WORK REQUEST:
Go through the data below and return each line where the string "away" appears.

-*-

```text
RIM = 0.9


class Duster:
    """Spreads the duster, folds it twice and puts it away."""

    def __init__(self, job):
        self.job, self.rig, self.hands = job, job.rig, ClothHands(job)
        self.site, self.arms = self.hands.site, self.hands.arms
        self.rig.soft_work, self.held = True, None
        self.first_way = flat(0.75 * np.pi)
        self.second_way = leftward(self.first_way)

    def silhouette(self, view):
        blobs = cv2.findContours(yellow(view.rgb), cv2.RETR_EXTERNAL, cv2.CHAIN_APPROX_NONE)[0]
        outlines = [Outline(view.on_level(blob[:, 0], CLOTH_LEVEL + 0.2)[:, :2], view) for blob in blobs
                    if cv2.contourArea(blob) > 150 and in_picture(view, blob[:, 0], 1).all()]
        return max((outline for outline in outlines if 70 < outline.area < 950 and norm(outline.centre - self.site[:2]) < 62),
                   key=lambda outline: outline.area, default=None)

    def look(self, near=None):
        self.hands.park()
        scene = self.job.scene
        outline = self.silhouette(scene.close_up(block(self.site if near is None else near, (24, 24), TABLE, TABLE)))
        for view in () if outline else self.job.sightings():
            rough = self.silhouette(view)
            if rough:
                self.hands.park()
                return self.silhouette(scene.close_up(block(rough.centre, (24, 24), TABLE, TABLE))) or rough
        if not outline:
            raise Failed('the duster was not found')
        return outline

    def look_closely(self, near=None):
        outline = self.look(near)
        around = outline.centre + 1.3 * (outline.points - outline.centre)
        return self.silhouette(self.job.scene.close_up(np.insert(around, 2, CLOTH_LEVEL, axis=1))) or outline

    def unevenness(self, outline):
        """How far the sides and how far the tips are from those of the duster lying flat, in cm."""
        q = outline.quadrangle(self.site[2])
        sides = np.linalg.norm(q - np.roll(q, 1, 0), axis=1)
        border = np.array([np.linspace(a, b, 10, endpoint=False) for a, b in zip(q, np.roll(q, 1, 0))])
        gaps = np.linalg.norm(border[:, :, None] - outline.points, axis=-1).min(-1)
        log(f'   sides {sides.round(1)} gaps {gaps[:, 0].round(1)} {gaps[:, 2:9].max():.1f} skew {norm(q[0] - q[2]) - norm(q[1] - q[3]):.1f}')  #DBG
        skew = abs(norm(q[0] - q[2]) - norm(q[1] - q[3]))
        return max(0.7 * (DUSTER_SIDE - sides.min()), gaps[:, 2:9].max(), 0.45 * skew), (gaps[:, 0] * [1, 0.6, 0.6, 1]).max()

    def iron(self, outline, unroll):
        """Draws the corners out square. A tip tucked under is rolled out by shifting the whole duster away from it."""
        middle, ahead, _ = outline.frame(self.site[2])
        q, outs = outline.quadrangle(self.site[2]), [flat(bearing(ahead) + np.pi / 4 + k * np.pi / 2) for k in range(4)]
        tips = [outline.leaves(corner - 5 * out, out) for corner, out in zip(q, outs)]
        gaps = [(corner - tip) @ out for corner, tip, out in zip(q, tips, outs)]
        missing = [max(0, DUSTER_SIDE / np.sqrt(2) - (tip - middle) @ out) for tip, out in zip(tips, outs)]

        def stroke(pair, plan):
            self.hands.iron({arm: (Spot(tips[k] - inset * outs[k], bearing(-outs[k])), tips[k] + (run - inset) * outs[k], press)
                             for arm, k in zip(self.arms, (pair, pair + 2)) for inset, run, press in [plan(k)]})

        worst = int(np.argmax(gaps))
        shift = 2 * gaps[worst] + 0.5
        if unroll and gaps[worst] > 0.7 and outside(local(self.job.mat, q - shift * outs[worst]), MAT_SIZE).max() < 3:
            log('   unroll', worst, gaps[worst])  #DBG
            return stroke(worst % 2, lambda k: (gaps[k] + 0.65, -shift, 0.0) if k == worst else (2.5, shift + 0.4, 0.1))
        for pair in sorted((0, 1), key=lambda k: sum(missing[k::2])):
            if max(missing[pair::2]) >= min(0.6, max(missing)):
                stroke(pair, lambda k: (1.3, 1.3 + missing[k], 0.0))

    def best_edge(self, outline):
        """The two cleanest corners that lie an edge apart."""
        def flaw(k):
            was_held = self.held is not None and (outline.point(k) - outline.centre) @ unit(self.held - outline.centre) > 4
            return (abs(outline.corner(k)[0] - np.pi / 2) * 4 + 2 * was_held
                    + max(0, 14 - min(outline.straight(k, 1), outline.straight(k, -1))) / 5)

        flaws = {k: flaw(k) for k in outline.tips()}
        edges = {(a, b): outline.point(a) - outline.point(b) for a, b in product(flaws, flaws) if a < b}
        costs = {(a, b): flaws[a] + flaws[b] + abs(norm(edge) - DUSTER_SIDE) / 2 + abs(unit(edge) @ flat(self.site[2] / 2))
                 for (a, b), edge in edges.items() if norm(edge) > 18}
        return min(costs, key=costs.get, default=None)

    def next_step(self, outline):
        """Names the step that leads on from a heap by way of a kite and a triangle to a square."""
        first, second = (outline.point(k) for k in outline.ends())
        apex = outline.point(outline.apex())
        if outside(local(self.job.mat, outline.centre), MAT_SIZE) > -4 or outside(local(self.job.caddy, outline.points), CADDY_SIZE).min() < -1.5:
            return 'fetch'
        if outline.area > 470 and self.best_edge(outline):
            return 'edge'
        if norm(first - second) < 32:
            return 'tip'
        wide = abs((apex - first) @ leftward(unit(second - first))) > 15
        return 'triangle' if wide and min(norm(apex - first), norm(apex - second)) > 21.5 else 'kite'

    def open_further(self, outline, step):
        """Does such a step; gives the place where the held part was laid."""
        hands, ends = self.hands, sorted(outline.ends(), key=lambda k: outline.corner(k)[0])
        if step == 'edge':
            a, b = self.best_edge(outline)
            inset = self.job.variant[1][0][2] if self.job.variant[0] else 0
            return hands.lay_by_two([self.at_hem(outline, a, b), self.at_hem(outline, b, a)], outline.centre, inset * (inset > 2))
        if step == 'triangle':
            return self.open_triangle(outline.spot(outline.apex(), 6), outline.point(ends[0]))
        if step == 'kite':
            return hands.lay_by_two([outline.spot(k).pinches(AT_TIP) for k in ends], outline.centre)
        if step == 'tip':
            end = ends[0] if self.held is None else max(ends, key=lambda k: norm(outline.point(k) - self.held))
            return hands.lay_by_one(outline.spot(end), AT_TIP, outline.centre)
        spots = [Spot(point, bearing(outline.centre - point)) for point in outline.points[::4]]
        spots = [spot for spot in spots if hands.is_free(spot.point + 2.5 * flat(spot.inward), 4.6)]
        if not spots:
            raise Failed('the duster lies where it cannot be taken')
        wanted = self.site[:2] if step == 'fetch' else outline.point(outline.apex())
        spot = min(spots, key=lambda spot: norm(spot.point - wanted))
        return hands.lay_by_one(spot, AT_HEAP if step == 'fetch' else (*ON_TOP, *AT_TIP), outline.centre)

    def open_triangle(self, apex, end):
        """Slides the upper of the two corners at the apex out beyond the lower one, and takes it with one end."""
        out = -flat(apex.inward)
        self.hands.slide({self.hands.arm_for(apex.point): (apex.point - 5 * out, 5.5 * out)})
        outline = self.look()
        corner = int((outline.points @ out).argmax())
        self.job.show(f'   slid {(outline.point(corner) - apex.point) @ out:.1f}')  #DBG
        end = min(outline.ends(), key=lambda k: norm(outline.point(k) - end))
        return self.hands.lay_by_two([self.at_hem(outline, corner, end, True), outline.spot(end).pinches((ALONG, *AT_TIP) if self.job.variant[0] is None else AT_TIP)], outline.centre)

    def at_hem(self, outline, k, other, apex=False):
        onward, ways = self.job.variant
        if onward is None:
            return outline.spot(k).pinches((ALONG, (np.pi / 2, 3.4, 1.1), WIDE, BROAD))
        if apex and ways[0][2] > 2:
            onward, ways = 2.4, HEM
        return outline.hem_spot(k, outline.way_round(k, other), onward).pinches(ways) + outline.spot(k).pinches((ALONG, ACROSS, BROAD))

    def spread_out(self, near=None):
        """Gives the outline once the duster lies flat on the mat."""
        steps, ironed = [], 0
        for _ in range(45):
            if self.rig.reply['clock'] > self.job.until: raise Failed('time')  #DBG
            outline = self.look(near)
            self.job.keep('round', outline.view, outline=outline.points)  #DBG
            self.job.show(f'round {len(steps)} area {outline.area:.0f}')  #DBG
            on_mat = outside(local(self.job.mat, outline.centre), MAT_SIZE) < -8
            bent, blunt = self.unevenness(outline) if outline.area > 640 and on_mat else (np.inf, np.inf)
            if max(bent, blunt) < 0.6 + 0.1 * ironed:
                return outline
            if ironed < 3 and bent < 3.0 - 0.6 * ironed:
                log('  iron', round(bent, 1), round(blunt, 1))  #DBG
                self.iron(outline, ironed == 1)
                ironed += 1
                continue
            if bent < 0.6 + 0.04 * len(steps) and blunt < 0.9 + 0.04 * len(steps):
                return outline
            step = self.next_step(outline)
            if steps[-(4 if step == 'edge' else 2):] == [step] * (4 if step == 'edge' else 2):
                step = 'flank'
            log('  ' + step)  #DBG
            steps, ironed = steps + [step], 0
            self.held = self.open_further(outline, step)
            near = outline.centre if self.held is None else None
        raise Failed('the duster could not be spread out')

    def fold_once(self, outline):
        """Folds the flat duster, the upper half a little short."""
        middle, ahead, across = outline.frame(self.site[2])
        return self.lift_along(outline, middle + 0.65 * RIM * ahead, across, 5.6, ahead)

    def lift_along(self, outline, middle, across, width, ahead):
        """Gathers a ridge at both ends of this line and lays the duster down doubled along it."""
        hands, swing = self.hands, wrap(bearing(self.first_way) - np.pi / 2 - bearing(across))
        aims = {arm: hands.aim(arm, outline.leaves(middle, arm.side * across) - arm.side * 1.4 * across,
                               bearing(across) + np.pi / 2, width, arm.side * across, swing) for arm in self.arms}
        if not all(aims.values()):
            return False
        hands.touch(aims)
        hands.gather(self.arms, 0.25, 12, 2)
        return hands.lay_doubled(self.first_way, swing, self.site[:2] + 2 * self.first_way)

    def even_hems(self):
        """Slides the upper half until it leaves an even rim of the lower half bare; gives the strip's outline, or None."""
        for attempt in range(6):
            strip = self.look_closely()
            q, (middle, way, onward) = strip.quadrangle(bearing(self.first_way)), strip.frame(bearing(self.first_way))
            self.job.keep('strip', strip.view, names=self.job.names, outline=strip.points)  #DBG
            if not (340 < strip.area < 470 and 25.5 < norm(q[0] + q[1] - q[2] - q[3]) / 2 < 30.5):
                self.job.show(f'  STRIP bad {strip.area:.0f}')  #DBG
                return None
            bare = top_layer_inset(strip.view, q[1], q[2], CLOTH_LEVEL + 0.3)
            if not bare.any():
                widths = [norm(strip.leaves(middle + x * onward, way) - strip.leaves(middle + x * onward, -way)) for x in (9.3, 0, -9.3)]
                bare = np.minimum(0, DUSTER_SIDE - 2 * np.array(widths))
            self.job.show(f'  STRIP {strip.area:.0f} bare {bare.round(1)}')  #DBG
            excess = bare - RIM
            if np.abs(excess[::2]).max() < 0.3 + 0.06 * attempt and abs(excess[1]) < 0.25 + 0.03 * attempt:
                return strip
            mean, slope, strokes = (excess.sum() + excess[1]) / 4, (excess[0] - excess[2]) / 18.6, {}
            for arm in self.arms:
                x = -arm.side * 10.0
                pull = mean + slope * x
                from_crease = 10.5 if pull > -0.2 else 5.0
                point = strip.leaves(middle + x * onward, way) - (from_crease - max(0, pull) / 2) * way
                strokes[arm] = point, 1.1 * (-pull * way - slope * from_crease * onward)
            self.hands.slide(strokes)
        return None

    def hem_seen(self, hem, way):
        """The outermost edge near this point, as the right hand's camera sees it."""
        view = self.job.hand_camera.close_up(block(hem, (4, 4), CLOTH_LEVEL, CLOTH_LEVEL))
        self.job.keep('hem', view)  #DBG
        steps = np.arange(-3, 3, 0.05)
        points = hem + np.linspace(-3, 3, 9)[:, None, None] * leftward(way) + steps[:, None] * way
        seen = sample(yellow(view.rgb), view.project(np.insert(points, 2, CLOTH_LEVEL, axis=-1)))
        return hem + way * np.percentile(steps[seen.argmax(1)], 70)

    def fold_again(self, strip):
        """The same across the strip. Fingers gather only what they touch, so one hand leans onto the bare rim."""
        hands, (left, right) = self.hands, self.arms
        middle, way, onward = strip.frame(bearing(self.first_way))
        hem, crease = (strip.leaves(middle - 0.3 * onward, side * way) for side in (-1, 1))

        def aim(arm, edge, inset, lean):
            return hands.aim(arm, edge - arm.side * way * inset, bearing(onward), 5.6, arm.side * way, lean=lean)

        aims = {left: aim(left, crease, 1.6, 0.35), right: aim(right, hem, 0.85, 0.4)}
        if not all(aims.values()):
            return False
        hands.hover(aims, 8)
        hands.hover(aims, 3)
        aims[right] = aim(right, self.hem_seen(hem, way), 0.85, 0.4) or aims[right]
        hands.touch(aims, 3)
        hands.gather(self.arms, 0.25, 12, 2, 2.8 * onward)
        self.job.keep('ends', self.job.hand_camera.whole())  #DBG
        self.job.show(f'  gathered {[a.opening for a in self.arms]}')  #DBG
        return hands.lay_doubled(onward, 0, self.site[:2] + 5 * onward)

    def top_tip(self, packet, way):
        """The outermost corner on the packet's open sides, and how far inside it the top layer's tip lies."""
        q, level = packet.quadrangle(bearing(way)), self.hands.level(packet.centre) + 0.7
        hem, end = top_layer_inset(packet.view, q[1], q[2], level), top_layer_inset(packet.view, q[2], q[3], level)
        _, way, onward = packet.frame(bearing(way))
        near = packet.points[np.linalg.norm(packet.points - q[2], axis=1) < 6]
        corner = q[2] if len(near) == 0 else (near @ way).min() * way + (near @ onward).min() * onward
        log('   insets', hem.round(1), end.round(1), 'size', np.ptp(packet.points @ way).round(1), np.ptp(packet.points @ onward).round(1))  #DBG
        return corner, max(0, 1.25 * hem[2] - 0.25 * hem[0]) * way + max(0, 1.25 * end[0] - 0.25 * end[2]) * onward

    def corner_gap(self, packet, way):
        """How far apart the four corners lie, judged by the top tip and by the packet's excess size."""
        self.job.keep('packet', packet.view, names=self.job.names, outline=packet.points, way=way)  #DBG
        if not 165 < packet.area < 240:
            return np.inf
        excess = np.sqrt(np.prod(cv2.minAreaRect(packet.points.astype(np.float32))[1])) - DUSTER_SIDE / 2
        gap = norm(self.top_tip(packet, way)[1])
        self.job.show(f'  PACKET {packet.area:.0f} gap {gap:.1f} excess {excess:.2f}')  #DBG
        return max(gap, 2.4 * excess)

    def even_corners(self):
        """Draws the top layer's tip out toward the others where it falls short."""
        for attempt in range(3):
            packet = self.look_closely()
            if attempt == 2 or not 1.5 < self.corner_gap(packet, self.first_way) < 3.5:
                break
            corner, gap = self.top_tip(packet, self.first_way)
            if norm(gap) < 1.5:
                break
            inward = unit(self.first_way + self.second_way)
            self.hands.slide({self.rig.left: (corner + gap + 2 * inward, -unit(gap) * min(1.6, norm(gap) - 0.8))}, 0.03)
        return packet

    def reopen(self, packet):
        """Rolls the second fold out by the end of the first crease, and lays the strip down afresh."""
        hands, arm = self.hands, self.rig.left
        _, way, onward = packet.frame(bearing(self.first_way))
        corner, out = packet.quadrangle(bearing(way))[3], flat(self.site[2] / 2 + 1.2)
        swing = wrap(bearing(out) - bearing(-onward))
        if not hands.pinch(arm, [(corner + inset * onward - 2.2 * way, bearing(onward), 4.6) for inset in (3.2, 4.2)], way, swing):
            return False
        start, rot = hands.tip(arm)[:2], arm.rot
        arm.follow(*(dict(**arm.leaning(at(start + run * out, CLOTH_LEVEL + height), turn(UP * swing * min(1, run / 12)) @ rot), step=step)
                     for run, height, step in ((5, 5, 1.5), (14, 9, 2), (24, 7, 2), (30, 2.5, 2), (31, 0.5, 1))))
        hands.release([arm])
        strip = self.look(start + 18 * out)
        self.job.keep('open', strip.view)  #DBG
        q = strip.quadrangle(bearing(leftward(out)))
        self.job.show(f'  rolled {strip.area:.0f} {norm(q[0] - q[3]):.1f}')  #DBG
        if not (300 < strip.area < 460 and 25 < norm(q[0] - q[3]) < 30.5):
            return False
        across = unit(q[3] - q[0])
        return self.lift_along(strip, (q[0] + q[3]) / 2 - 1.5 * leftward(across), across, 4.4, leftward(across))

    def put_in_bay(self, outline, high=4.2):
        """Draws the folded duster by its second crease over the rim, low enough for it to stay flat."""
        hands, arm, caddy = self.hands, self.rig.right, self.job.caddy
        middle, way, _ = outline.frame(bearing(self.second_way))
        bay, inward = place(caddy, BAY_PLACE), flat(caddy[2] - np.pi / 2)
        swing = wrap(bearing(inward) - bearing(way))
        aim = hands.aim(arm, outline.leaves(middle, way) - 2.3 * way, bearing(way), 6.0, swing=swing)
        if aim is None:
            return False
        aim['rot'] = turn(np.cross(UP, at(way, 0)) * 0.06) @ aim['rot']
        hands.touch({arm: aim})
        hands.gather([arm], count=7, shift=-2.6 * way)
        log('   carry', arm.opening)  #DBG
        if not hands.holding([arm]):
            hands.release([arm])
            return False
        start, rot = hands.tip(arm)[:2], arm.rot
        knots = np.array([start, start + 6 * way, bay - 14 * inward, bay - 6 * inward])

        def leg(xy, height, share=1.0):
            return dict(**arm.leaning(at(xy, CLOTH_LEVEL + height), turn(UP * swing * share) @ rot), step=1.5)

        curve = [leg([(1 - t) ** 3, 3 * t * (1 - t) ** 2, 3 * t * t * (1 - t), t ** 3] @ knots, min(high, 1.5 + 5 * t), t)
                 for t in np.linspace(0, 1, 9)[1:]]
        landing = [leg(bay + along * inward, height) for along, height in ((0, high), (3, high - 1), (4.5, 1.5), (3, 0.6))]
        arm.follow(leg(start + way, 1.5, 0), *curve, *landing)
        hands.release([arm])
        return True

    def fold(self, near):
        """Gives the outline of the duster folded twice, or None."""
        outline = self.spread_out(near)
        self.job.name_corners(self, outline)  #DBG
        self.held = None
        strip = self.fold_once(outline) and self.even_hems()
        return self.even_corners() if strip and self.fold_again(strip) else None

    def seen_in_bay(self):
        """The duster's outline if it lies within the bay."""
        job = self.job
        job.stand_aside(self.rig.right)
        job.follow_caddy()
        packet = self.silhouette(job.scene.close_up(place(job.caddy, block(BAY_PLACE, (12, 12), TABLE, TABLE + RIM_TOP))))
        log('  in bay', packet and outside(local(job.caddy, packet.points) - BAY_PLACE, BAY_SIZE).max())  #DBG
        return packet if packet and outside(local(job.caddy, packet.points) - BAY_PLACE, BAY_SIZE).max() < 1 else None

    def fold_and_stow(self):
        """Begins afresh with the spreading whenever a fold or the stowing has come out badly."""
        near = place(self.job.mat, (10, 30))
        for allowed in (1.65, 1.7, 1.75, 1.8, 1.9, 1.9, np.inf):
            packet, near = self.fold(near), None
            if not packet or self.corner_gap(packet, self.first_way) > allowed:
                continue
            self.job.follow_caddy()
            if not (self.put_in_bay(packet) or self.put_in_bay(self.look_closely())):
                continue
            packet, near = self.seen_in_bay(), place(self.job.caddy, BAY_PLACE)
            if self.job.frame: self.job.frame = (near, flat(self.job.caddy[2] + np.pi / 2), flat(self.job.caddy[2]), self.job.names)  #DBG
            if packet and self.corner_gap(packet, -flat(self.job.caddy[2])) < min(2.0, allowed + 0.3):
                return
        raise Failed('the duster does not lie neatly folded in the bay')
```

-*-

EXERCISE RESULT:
    """Spreads the duster, folds it twice and puts it away."""
        """Draws the corners out square. A tip tucked under is rolled out by shifting the whole duster away from it."""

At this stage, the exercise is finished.